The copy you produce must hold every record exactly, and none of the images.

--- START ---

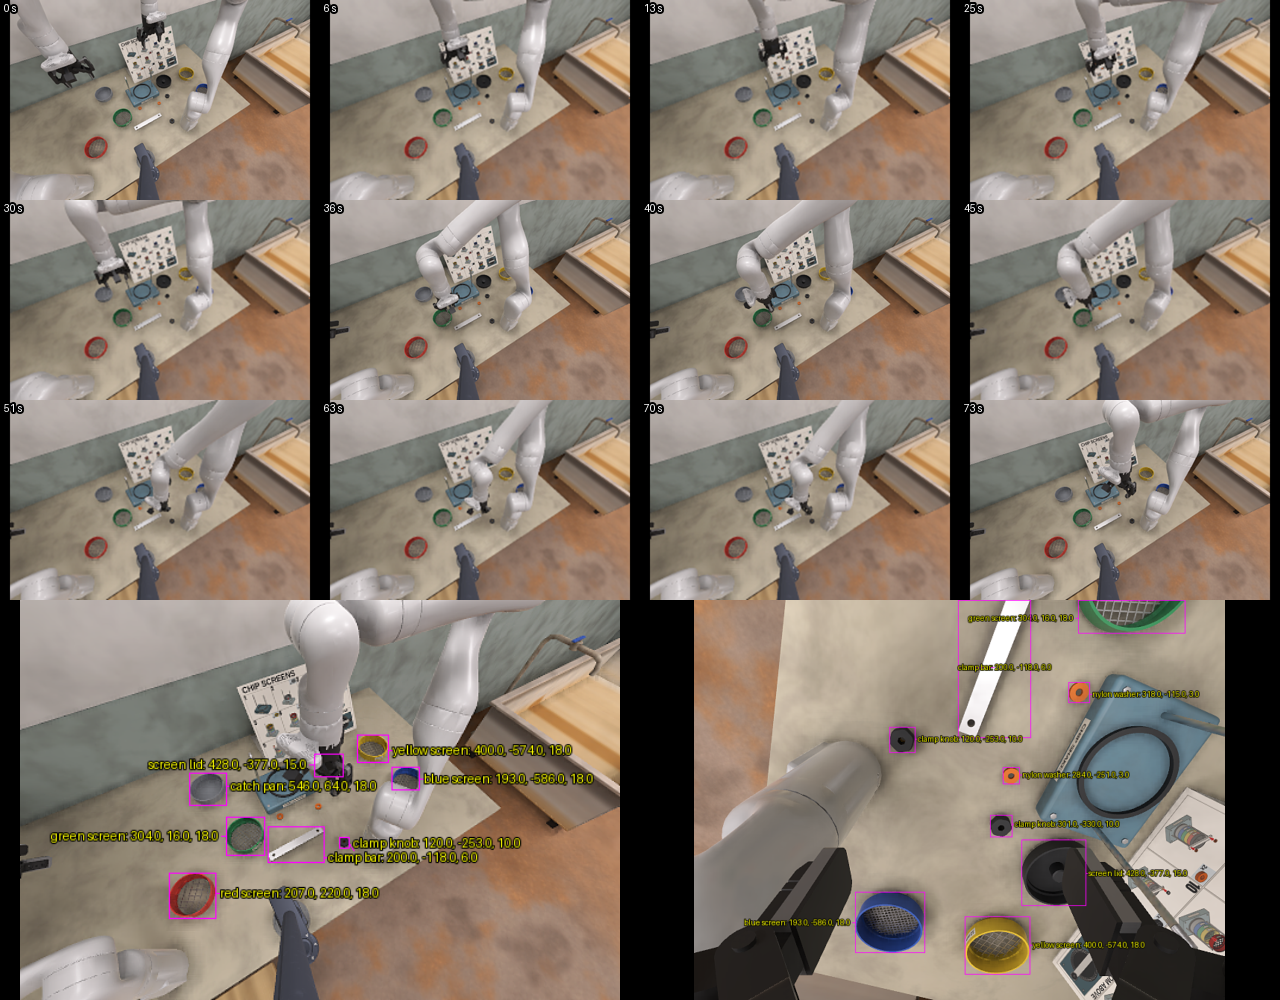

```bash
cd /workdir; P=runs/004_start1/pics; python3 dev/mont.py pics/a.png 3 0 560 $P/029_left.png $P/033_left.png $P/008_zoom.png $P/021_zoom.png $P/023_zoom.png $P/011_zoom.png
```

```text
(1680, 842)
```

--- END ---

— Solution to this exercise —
```bash
cd /workdir; P=runs/004_start1/pics; python3 dev/mont.py pics/a.png 3 0 560 $P/029_left.png $P/033_left.png $P/008_zoom.png $P/021_zoom.png $P/023_zoom.png $P/011_zoom.png
```

```text
(1680, 842)
```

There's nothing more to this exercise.